Du hast sehr auffällige Internet-Profile in den sozialen Netzwerken, steckst da viel Arbeit rein, mit Fotos, auf denen du aufwendig verkleidet bist. Brauchst du diese Verkleidungen, um dein Selbstbewusstsein zu stärken? Oder ist das für dich wichtig als Portfolio, weil du auch für verschiedene Magazine modelst?

Warum hat David Bowie sich Ziggy Stardust geschaffen? Weil es ging. Ich habe meine eigene Bühnengestalt geschaffen. Sie ist mir ähnlich, aber diese Figur ist mutiger, aktiver und eindrucksvoller, als ich es im alltäglichen Leben bin. Als Model habe ich seit langem nicht mehr gearbeitet.

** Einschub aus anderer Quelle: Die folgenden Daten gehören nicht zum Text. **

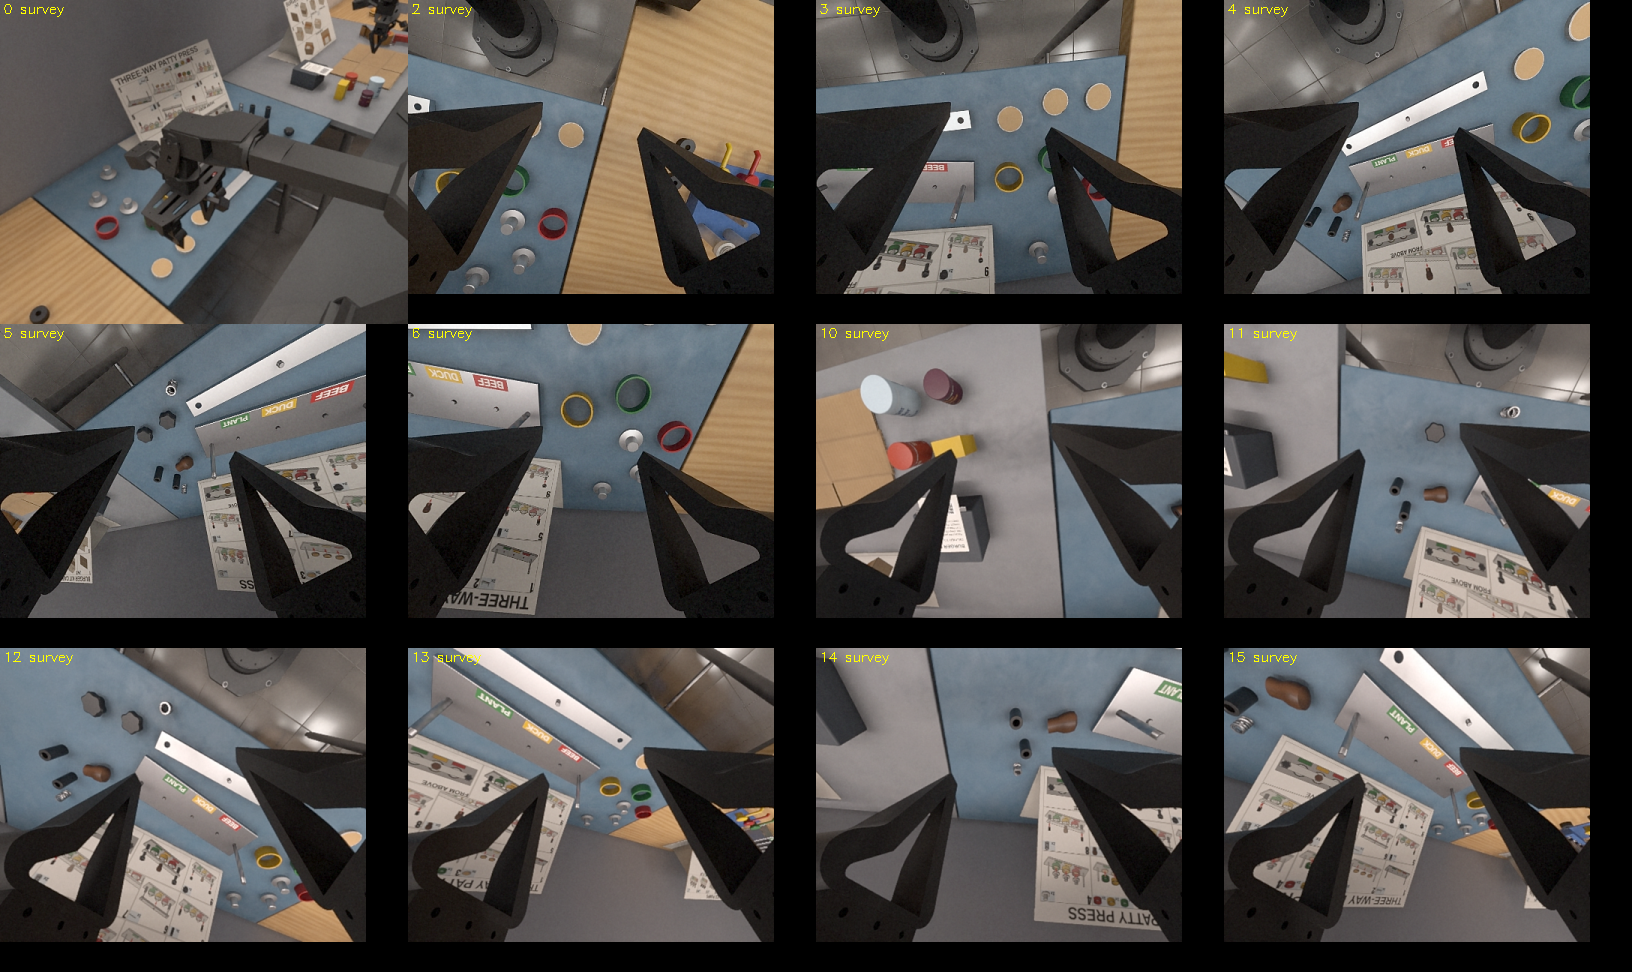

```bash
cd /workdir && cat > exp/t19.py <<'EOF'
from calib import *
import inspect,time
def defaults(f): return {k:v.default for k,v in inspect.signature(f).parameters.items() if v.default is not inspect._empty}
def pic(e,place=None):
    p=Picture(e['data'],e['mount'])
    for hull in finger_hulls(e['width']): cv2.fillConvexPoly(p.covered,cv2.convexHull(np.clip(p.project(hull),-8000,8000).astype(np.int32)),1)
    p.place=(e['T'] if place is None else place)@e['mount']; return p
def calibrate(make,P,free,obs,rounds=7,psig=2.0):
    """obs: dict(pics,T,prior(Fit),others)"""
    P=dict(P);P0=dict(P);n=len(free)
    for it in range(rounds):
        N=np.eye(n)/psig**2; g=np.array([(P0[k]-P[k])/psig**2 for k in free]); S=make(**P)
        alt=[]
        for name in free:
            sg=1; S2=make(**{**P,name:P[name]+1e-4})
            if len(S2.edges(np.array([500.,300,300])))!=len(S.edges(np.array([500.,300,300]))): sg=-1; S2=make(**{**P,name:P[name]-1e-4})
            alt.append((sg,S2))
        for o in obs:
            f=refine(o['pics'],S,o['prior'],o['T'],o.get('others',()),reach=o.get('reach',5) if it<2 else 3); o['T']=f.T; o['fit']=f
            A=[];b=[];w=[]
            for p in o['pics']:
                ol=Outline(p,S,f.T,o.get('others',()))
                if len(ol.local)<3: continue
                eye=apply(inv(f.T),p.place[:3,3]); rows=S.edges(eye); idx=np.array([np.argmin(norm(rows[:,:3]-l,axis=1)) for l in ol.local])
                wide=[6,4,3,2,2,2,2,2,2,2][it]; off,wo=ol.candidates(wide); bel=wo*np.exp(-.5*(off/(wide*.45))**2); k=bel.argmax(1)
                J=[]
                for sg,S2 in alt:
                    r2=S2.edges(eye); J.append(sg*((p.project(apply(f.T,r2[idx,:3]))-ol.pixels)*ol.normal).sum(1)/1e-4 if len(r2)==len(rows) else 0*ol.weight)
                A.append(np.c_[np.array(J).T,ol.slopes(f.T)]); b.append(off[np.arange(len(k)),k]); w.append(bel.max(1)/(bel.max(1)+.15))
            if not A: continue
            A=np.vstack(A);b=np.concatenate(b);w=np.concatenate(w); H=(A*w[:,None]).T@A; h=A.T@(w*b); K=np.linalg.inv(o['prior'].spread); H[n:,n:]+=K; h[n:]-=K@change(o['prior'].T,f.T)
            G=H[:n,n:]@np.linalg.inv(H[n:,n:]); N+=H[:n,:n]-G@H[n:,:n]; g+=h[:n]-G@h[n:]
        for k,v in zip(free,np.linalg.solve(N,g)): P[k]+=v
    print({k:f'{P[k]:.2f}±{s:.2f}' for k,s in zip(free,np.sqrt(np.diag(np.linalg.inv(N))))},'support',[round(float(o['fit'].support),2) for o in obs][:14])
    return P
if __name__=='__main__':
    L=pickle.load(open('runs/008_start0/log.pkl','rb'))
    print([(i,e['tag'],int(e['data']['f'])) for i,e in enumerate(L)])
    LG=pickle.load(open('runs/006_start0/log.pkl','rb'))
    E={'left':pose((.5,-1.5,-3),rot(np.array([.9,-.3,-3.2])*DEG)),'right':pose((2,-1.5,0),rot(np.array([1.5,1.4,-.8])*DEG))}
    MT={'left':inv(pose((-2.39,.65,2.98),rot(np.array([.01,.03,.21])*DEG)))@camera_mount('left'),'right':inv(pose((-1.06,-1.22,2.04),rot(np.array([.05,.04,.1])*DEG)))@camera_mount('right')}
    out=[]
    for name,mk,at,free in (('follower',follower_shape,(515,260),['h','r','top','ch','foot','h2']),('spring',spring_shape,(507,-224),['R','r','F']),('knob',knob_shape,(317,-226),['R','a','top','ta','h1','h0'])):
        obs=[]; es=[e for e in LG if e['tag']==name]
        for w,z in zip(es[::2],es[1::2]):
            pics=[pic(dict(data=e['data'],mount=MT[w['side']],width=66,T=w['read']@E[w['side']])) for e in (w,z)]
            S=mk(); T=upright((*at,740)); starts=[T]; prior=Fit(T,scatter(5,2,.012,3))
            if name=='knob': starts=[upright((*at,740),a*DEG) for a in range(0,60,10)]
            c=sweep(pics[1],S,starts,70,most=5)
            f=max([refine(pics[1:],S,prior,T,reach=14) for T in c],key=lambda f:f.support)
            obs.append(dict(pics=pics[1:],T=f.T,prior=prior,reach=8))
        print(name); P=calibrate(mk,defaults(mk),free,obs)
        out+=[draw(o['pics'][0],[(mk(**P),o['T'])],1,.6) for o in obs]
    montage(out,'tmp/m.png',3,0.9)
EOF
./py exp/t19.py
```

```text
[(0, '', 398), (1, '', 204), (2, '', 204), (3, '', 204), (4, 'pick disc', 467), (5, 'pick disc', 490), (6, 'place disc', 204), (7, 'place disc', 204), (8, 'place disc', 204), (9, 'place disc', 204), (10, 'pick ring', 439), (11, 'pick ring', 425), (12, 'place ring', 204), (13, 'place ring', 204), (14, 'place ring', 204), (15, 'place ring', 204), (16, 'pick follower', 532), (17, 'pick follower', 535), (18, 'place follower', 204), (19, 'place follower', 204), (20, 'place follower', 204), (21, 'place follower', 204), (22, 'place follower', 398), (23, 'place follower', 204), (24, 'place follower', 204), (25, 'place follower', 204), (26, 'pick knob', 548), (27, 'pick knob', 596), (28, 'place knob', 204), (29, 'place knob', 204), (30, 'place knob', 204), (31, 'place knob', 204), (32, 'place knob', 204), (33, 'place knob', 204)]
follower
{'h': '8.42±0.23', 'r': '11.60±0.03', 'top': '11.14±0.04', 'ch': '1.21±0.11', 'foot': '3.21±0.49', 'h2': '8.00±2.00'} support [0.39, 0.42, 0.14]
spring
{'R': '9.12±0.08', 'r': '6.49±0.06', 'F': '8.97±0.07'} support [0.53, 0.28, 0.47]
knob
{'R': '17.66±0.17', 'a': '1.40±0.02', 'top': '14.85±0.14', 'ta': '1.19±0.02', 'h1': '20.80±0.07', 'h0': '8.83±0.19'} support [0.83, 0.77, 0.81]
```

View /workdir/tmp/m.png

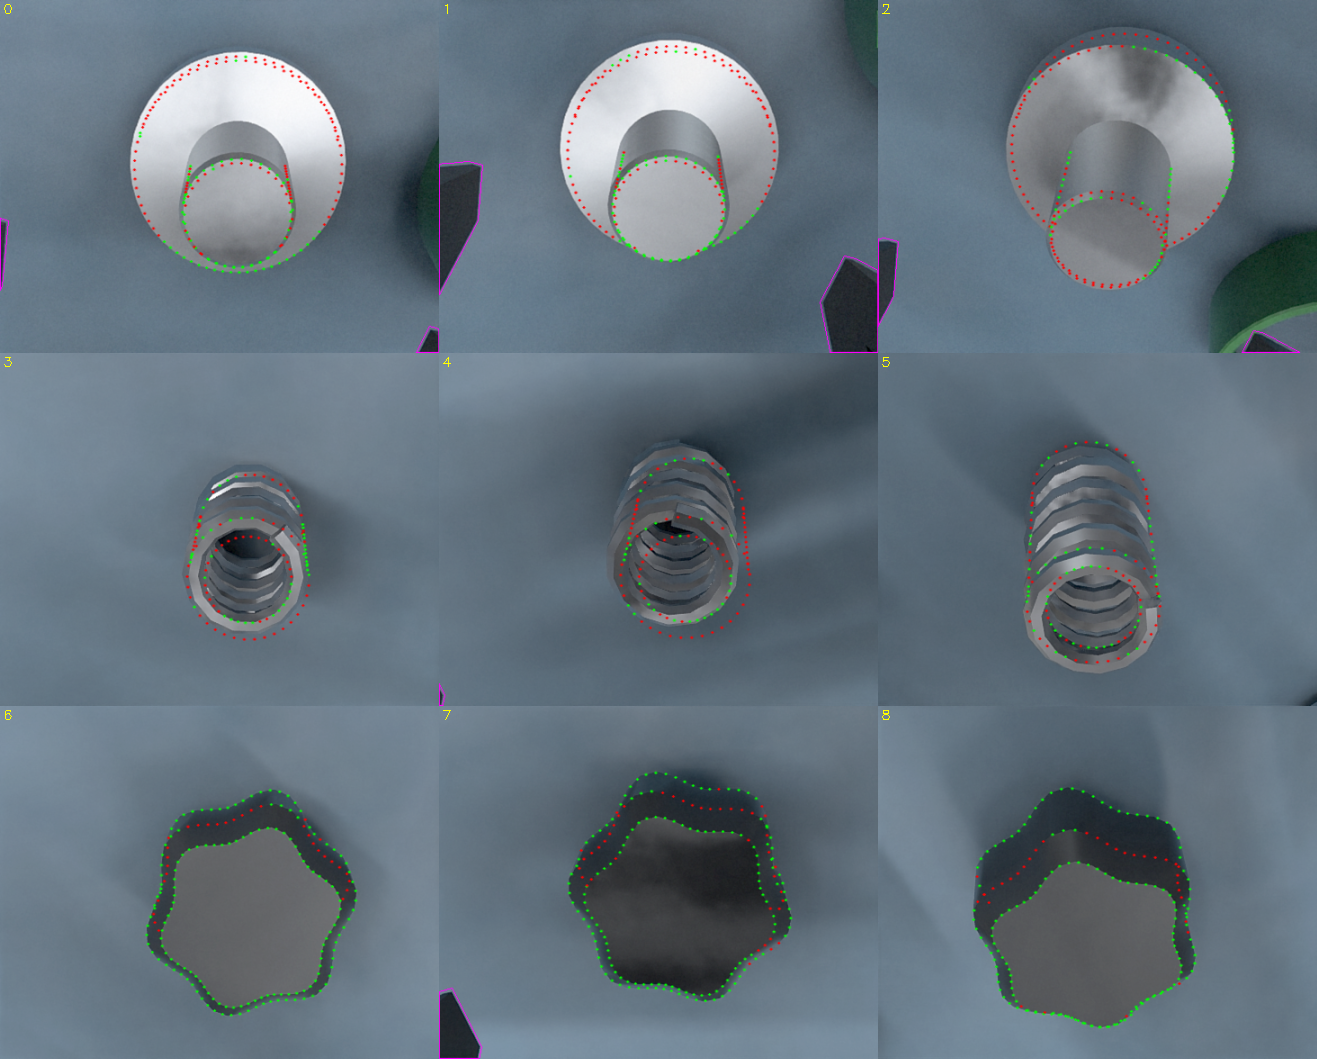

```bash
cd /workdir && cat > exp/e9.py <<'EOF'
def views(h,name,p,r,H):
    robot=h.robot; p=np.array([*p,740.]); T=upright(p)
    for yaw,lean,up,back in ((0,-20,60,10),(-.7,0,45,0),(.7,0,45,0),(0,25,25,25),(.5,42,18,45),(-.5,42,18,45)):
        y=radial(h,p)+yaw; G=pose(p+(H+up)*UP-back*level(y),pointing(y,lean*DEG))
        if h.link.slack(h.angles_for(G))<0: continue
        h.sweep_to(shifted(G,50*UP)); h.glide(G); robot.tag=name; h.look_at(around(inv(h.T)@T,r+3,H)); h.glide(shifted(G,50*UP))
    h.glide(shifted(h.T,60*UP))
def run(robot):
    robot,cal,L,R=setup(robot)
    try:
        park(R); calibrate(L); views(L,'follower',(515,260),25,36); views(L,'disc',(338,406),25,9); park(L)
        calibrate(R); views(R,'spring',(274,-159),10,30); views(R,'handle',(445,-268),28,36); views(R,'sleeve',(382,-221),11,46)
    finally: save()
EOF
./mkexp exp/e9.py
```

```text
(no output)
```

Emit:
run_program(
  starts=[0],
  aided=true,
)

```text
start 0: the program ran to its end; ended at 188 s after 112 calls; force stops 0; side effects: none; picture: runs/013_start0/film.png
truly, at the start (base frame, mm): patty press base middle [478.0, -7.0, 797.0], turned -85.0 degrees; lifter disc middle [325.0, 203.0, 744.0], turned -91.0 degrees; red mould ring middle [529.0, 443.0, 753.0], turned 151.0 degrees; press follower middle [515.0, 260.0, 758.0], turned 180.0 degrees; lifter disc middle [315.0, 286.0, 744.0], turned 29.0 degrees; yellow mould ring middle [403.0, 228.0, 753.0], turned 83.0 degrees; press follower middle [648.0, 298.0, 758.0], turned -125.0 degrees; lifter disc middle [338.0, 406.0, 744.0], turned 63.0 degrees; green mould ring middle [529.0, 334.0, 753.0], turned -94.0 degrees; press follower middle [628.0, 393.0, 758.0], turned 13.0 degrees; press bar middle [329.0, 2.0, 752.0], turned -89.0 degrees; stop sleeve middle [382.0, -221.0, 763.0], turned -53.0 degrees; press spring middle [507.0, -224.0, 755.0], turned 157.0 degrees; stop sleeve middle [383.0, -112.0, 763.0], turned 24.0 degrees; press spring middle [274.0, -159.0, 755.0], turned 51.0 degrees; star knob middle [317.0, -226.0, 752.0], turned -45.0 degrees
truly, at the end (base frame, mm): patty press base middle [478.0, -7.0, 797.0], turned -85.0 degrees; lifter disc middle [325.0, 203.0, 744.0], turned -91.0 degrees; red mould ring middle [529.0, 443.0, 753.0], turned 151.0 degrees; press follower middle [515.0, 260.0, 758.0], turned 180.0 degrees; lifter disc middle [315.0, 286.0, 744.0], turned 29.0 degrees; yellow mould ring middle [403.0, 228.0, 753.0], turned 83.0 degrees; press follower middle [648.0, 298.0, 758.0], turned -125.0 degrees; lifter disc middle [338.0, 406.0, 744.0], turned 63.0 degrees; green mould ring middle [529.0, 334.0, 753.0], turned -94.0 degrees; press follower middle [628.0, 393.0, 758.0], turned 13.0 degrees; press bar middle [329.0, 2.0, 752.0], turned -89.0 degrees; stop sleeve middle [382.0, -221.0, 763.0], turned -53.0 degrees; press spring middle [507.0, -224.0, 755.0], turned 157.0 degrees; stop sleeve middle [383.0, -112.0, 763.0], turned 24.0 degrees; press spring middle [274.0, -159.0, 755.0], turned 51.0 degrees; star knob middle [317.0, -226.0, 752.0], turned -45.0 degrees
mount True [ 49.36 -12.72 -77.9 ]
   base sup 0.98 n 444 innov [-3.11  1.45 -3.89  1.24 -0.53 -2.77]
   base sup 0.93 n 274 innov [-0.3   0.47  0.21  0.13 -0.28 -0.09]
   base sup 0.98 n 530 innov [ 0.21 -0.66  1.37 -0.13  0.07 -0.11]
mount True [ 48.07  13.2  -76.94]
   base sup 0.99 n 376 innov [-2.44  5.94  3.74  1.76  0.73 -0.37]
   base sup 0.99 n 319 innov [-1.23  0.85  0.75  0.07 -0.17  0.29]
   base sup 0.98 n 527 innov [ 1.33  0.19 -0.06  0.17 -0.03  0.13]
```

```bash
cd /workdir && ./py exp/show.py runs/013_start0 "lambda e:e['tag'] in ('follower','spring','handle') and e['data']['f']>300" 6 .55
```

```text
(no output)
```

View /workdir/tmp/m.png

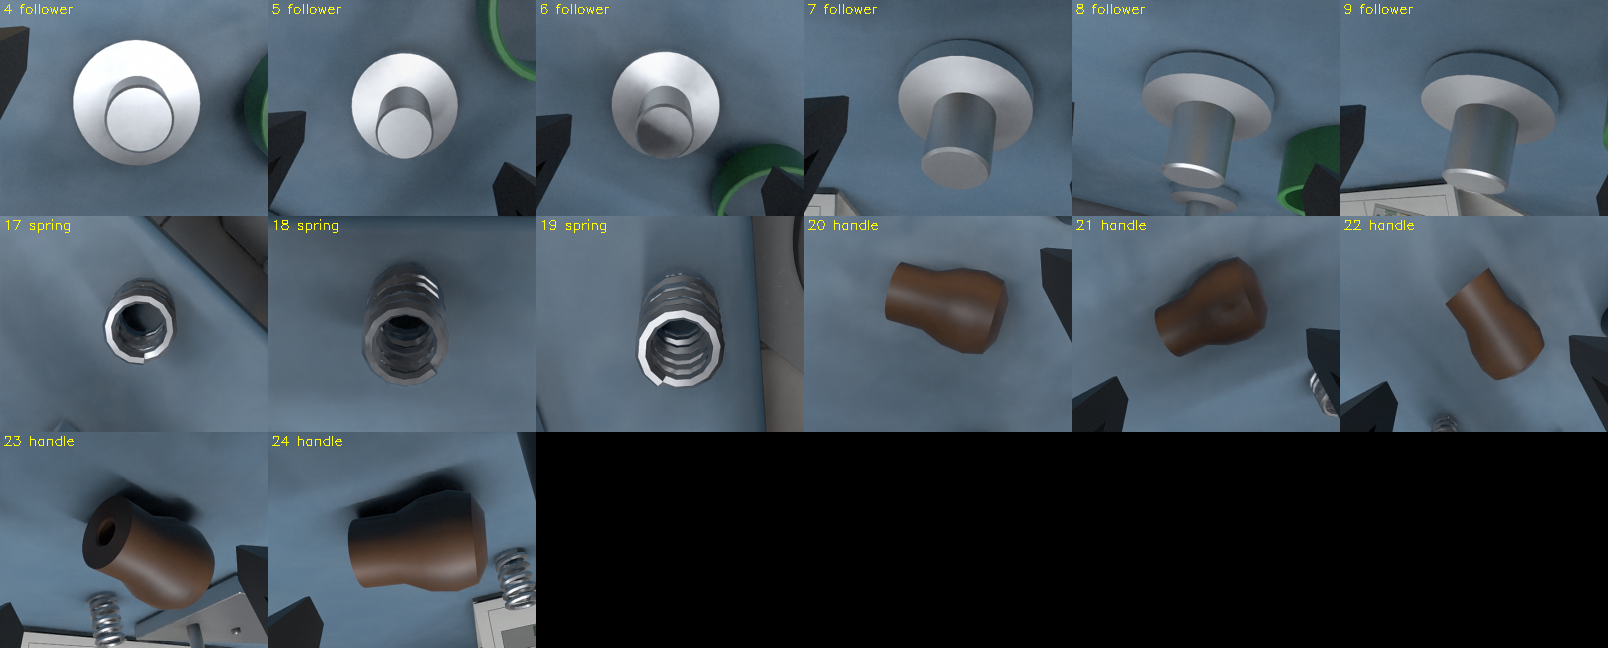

Mit der Toleranz gegenüber Homosexuellen ist es schwierig in der russischen Gesellschaft. Erlebst du im Alltag in Moskau offene Aggression?

Jedesmal, wenn ich aus Europa nach Moskau zurückkomme, ertappe ich mich beim Gedanken, in welcher aggressiven und intoleranten Gesellschaft ich lebe. Das trifft nicht nur Homosexuelle. Ich wurde bisher einmal auf der Straße und einmal in der Bar "Kamtschatka" körperlich angegriffen. Über diesen Fall haben damals viele russischen Medien geschrieben, weil uns eine junge Duma-Abgeordnet begleitet hatte. Seitdem gehe ich halt nicht mehr ins "Kamtschatka". Ich hoffe, unsere Gesellschaft wird irgendwann verstehen, dass sie Menschen nicht einfach zu Feinden und Geächteten verurteilen sollte.

Du bist Stammgast im "Clumba", einem legendären und ausgefallenen Club in Moskau. Was fasziniert dich daran?

Das "Clumba" ist heute kein Underground-Club mehr, wie er es früher war. Ich würde ihn eher als Treffpunkt junger Hipster bezeichnen. Es sind auch Homosexuelle dort, so etwa fünf Prozent des Publikums. Selbstverständlich halten die meisten das geheim. Aber in letzter Zeit habe ich doch öfter Coming-Outs beobachtet – trotz all der diskriminierenden Gesetze, die unsere Duma verabschiedet hat. Ich finde es wichtig, den Menschen zu zeigen, dass ein Homosexueller nicht unbedingt ein geschminkter Junge oder ein kurzhaariges Mädchen mit Piercing sein muss. Die Homosexuellen, die ich kenne, sehen ganz normal aus und arbeiten in verschiedenen Bereichen wie Fernsehen, Bankwesen, Tourismus. Vielleicht können gerade diese normal aussehenden Homosexuellen etwas bewirken, wenn sie offen dazu stehen – so dass sich in unserer Gesellschaft langsam etwas verändert.